CNRS, INP, Inst Neurophysiopathol, Faculté de Pharmacie de Marseille, Aix Marseille University, 13385, Marseille, France.
Service pharmacie, CHU Hôpital de La Timone, APHM, Marseille, France.
Bull Math Biol. 2019 Mar;81(3):722-758. doi: 10.1007/s11538-018-0531-2. Epub 2018 Nov 27.

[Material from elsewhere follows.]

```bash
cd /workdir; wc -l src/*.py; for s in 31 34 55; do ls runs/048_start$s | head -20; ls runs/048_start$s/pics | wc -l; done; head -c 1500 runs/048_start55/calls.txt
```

Microtubules (MTs) are protein filaments found in all eukaryotic cells which are crucial for many cellular processes including cell movement, cell differentiation, and cell division. Due to their role in cell division, they are often used as targets for chemotherapy drugs used in cancer treatment. Experimental studies of MT dynamics have played an important role in the development and administration of many novel cancer drugs; however, a complete description of MT dynamics is lacking. Here, we propose a new mathematical model for MT dynamics, that can be used to study the effects of chemotherapy drugs on MT dynamics. Our model consists of a growth-fragmentation equation describing the dynamics of a length distribution of MTs, coupled with two ODEs that describe the dynamics of free GTP- and GDP-tubulin concentrations (the individual dimers that comprise of MTs). Here, we prove the well-posedness of our system and perform a numerical exploration of the influence of certain model parameters on the systems dynamics. In particular, we focus on a qualitative description for how a certain class of destabilizing drugs, the vinca alkaloids, alter MT dynamics. Through variation of certain model parameters which we know are altered by these drugs, we make comparisons between simulation results and what is observed in in vitro studies.
微管(MTs)是所有真核细胞中发现的蛋白质丝,对于许多细胞过程至关重要,包括细胞运动、细胞分化和细胞分裂。由于它们在细胞分裂中的作用,它们经常被用作癌症治疗中化疗药物的靶点。对 MT 动力学的实验研究在许多新型癌症药物的开发和管理中发挥了重要作用;然而,对 MT 动力学的描述还不完整。在这里,我们提出了一个新的 MT 动力学数学模型,可用于研究化疗药物对 MT 动力学的影响。我们的模型由一个描述 MT 长度分布动力学的生长-断裂方程组成,与两个描述游离 GTP-和 GDP-微管蛋白浓度(构成 MT 的单个二聚体)动力学的 ODE 耦合。在这里,我们证明了我们系统的适定性,并对某些模型参数对系统动力学的影响进行了数值探讨。特别是,我们关注一类不稳定药物(长春花生物碱)如何改变 MT 动力学。通过改变我们知道这些药物会改变的某些模型参数,我们将模拟结果与体外研究中的观察结果进行比较。